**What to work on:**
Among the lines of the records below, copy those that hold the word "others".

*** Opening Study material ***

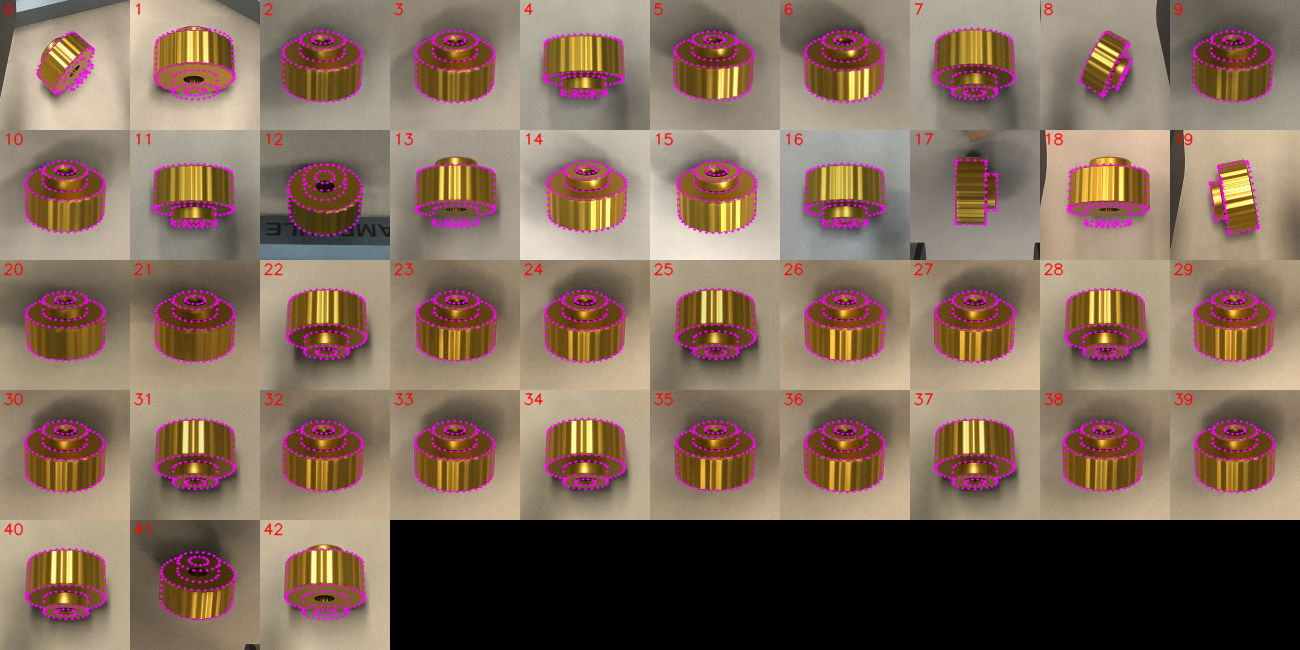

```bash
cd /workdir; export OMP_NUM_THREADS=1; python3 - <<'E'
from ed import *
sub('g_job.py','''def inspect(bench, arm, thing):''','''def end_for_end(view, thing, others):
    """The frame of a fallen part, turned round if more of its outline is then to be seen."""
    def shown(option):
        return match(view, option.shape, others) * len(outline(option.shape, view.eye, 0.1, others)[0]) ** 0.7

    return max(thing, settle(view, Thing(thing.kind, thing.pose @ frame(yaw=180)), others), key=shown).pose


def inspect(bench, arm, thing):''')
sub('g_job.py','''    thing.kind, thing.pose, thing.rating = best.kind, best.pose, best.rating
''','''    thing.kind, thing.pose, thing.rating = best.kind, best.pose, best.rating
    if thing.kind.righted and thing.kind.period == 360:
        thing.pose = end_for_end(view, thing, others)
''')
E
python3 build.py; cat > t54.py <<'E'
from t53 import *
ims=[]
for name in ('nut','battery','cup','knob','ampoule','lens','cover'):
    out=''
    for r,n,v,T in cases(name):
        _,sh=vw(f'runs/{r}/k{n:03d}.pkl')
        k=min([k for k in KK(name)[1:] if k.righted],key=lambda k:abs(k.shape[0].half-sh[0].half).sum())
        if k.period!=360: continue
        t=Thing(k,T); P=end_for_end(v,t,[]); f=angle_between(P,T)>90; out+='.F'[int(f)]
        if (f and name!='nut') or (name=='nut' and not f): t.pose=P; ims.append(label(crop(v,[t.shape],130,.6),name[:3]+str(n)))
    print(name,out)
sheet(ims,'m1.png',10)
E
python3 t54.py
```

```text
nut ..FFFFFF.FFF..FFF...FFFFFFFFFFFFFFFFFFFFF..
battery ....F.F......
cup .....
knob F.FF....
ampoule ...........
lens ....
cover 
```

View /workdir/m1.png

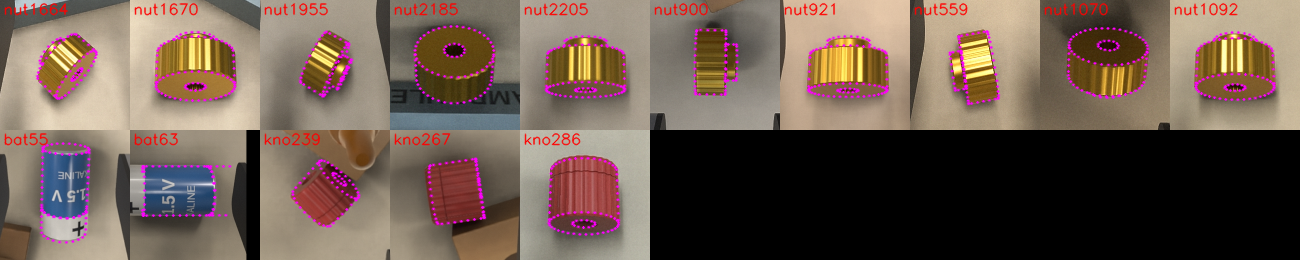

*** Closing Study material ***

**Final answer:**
sub('g_job.py','''def inspect(bench, arm, thing):''','''def end_for_end(view, thing, others):
        return match(view, option.shape, others) * len(outline(option.shape, view.eye, 0.1, others)[0]) ** 0.7
    return max(thing, settle(view, Thing(thing.kind, thing.pose @ frame(yaw=180)), others), key=shown).pose
        thing.pose = end_for_end(view, thing, others)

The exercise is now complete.